ISAPnP の仕組みについて説明します。より詳しい ISAPnP の仕組みについては、 参考文献を参照してください。
本書で使用している ISAPnP カードの用語と、ISAPnP 固有のハードウェアについて、 説明します。
ISAPnP カードは一つのカードに複数の機能を搭載しているものがあります。 この複数の機能を論理デバイスと呼びます。 例えば、サウンドカードは、サウンド機能と、ジョイスティック機能の二つの 論理デバイスを持ちます。 単機能のカードの場合、論理デバイスが一つあるということになります。 論理デバイスは 256 個まで持てます。 一つの論理デバイスは、最大で、 8 つの I/O アドレス空間、4 つのメモリアドレス 空間、2 つの割り込み、2 つの DMA チャンネルを持つことができます。
OS と ISAPnP カードとは、ISAPnP カードの持つコンフィグレーションレジスタを 介して、8bit 単位で情報のやり取りをします。 コンフィグレーションレジスタは 0 から 0xff まで、アドレス番号が割り当てられ ています。アドレス番号 0 から 0x2f までは ISAPnP カードに 一つだけあり、 カードレベルレジスタと呼びます。 アドレス番号 0x3f から 0xff までは、ISAPnP カード上の論理デバイスの数だけ 何組かあり、デバイスレベルレジスタと呼びます。 ひとつのアドレス番号に対し、複数のデータを持ったものがあります。その意味では、 アドレス番号というよりもコマンド番号と考えた方が解りやすいかもしれません。
複数枚ある ISAPnP カードから、1 枚を特定することです。
CSN(Card Select Number) は ISAPnP カードを特定するための 1byte の数値です。 OS は CSN を ユニークに管理する必要があります。 無事 ISAPnP カードの分離に成功すると、OS は ISAPnP カードに CSN を割り当て ます。 OS が CSN を出力すると、ISAPnP カードは自分に割り当てられた CSN の時だけ 反応します。CSN が 0 の場合、特別に全ての ISAPnP カードが反応します。 CSN 0 はISAPnP カードを全てリセットするときや、分離の時に使います。

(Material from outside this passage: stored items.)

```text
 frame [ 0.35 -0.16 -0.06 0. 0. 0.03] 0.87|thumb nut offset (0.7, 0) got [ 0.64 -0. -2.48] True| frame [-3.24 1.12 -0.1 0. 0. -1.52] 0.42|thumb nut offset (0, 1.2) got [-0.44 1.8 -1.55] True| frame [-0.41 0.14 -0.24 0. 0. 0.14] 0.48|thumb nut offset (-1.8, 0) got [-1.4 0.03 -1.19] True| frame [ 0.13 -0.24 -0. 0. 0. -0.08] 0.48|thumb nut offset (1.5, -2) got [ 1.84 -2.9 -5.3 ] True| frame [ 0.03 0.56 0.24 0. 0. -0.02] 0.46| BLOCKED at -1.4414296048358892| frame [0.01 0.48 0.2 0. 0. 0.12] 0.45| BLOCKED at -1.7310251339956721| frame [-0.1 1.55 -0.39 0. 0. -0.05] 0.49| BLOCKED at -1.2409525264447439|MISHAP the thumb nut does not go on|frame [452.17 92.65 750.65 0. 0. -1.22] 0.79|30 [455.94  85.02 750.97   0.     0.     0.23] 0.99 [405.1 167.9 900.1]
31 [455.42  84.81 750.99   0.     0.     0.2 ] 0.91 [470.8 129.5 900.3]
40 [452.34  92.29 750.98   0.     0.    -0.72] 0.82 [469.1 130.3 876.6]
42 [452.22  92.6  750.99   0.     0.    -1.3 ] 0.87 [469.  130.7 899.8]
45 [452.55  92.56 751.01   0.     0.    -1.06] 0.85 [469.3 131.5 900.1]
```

ISAPnP カードは幾つかのステート(状態 state)があります。
電源投入直後のOS による初期化を待っているか、 コンフィグレーション終了後の正常な動作中の状態です。
OS からの "Wake" コマンドを待っている状態です。 Wake コマンドを受け取ると、Wait ステートに移行します。
分離シーケンス実行中の状態です。分離に失敗すると、Sleep ス テートに移行します。成功すると、CSN コマンドを待ち、CSN コマンドを受け取ると、 Config ステートに移行します。
コンフィグレーション実行中の状態です。
ISAPnP カードの分離が済むまでは、複数のカードが反応してしまいます。 そこで、ISAPnP カードのコンフィグレーションレジスタからの読み出しの場合、 ISAPnP カードは データバスに 論理値 0(Low)のビットのみを駆動し、 論理値 1(High) のビットは駆動せず、ハイインピーダンスにします。 ハイインピーダンスにするとは、電気的に切り離したのと同じ状態にすることです。 ISAPnP 対応のマザーボードのデータバスはハイインピーダンスの場合、 論理値 1(High)になるように、細工(電気抵抗でプルアップ)されていますので、 論理値 1(High)のビットも正しく読み出せます。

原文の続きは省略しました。